Así, una reforma constitucional basada en la propuesta elaborada por la Cocopa, pese a sus limitaciones, constituiría hoy la base de un “arreglo constructivo”, en el sentido antes indicado. Pero, como sabemos, después de comprometer su palabra en el diálogo y la negociación, el gobierno federal se desdijo, rechazó la propuesta de la Cocopa y decidió enviar al Congreso su propia iniciativa de decreto. Ahora bien, ¿esta iniciativa sobre derechos y cultura indígena presentada por el Ejecutivo, merece el calificativo de “acuerdo constructivo”? Hay razones de peso para creer que no. Me parece que ella o cualquier otra variante fundada en los mismos principios y la misma orientación dejaría insatisfecha a una de las partes (particularmente a los pueblos indios) y en esa medida resultaría un fracaso el primer ensayo autonomista de México en materia de derechos indígenas.

Por supuesto, esto no sólo hay que afirmarlo, se requiere probarlo con un mínimo de certidumbre, para lo cual el análisis comparativo de las propuestas contrapuestas actualmente en manos del Congreso es el procedimiento recomendable. Lo haremos más adelante.
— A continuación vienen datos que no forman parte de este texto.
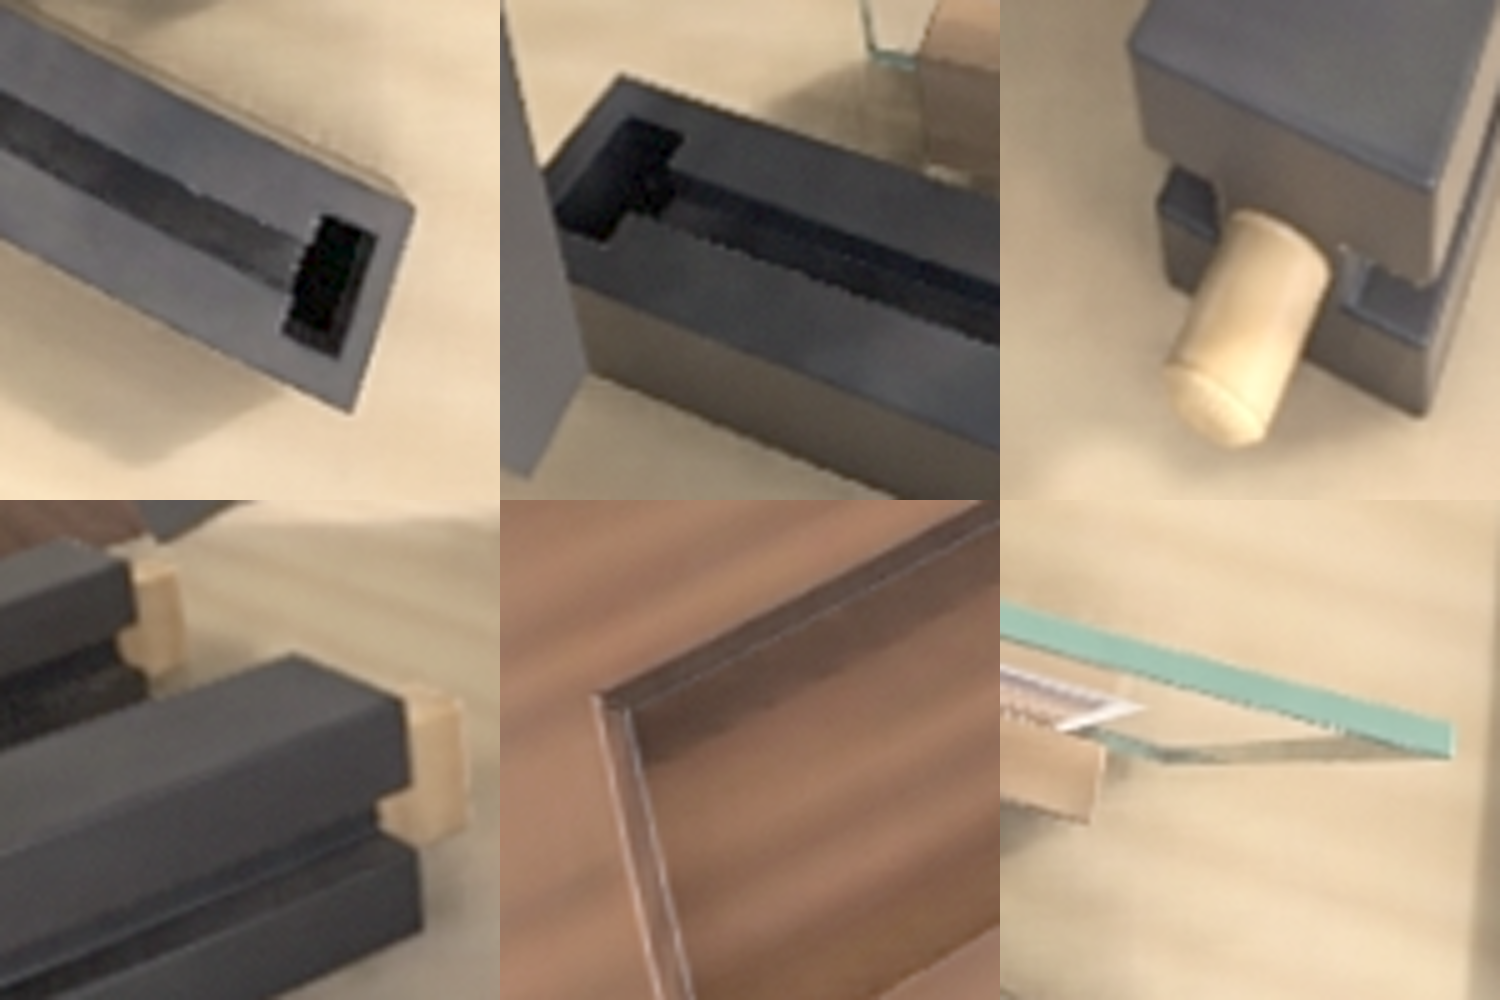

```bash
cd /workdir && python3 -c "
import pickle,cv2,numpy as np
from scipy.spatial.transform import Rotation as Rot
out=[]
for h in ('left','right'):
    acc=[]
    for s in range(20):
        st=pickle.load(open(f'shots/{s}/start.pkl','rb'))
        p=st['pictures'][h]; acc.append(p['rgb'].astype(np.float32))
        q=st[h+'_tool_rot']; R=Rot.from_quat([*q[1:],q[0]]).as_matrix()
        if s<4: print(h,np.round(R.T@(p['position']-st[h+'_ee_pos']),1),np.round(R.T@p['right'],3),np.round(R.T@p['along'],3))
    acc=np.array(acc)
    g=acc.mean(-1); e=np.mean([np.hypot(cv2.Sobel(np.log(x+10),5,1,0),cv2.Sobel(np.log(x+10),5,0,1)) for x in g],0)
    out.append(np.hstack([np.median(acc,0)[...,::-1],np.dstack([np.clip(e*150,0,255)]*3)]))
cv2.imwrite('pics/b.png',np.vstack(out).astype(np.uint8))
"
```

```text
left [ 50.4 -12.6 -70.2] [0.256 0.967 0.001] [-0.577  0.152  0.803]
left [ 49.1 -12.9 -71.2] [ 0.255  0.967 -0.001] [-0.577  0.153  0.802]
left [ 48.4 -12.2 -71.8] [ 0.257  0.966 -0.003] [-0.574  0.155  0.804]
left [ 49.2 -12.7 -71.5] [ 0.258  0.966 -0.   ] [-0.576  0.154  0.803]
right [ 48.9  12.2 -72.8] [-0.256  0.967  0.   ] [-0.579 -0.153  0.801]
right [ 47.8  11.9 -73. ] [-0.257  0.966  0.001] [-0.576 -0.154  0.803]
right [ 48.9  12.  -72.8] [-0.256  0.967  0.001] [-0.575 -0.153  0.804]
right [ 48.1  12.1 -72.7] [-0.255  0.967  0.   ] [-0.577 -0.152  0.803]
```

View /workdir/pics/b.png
Pero antes conviene pasar revista a unos cuantos asuntos centrales que están en juego, los cuales nos indican hasta qué punto lo que está en debate no es la mera discrepancia secundaria entre iniciativas que podrían ser prácticamente intercambiables, como han sugerido algunos analistas, sino cuestiones de fondo que pueden modelar el futuro rostro de la nación.